Dalam retaliasi, Indonesia dapat mengenakan bea masuk atas produk tertentu
dari Korsel dengan nilai kerugian yang sama selama pengenaan Bea Masuk
Anti-Dumping (BMAD). Korean Trade Commision yang merupakan otoritas
dumping Korsel mengenakan BMAD 2,8 - 8,22 % terhadap empat perusahaan
kertas, seperti yang telah disebutkan diatas yaitu PT Pabrik Kertas Tjiwi
Kimia, PT Pindo Deli Pulp & Paper Mills, PT Indah Kiat Pulp & Paper, dan
PT April Fine sejak 7 November 2003. Dalam membuat tuduhan dumping,
KTC menetapkan margin dumping kertas dari Indonesia mencapai 47,7
persen. Produk kertas yang dikenakan BMAD adalah plain paper copier dan
undercoated wood free printing paper.
3. Dalam kasus ini, Indonesia telah melakukan upaya pendekatan sesuai prosedur
terhadap Korsel.Pada 26 Oktober 2006 Indonesia juga mengirim surat
pengajuan konsultasi. Selanjutnya, konsultasi dilakukan pada 15 November
2006 namun gagal. Korea masih belum melaksanakan rekalkulasi dan dalam
pertemuan Korea mengulur-ulur waktu. Tindakan Korsel tersebut sangat
merugikan industri kertas Indonesia. Ekspor kertas ke Korsel anjlok hingga 50
persen dari US$ 120 juta. Kerugian tersebut akan berkepanjangan sebab Panel
juga menyita waktu cukup lama, paling cepat tiga bulan dan paling lama enam
bulan.
4. Kasus dumping Korea-Indonesia pada akhirnya dimenangkan oleh Indonesia.

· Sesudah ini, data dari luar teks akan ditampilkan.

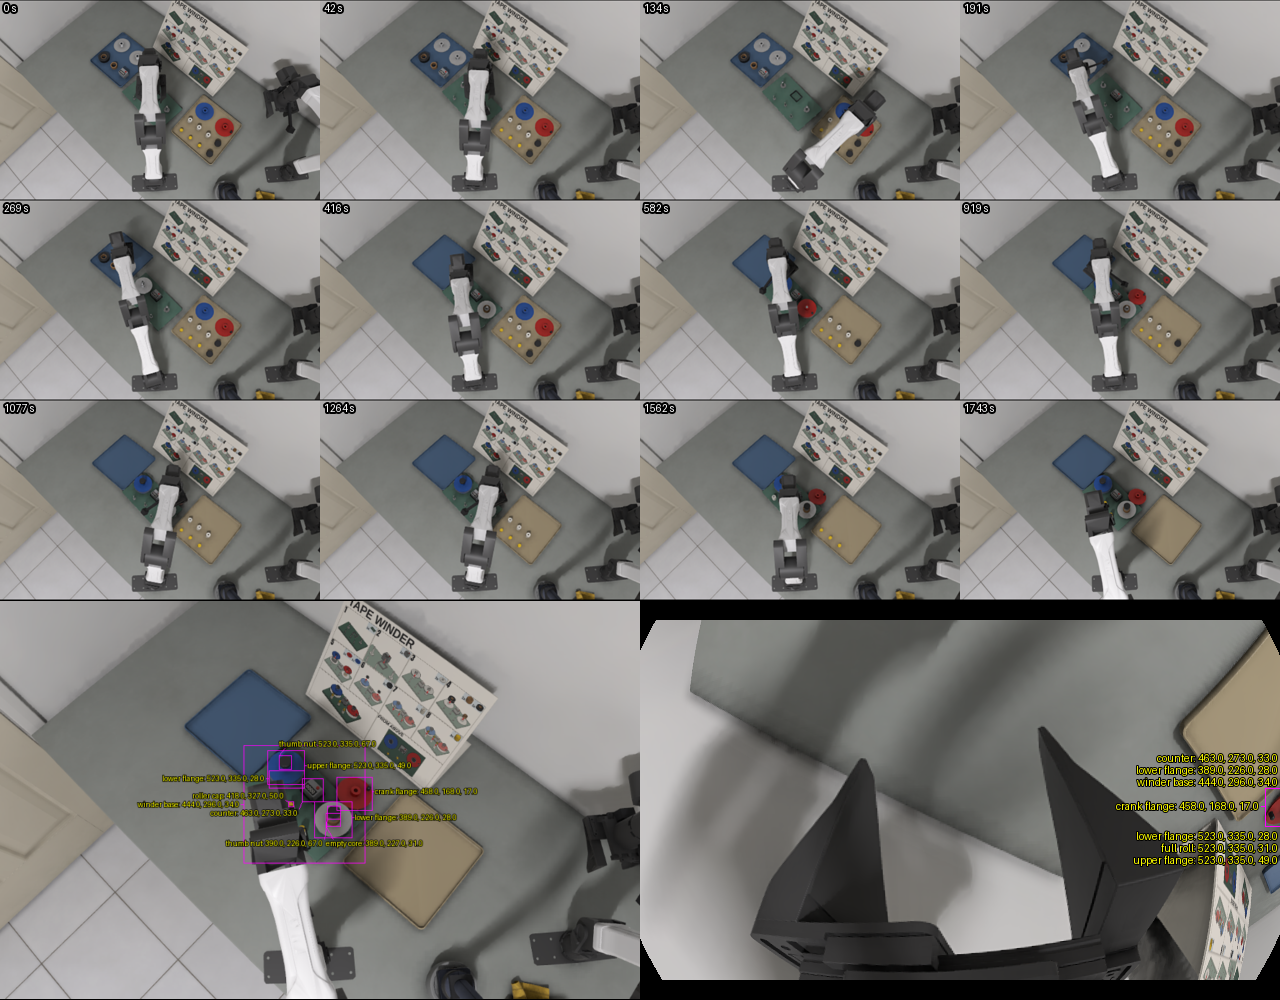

Namun untuk menghadapi kasus kasus dumping yang belum terselesaikan
sekarang maka Indonesia perlu melakukan antisipasi dengan pembuatan
Undang-Undang (UU) Anti Dumping untuk melindungi industri dalam negeri
dari kerugian akibat melonjaknya barang impor. Selain itu, diperlukan
penetapkan Bea Masuk Anti Dumping Sementara (BMADS) dalam rangka
proses investigasi praktek dumping (ekspor dengan harga lebih murah dari
harga di dalam negeri) yang diajukan industri dalam negeri.
5. Pemerintah harus mengefektifkan Komite Anti Dumping Indonesia (KADI)
yang merupakan institusi yang bertugas melaksanakan penyelidikan,
pengumpulan bukti, penelitian dan pengolahan bukti dan informasi mengenai
barang impor dumping, barang impor bersubsidi dan lonjakan impor.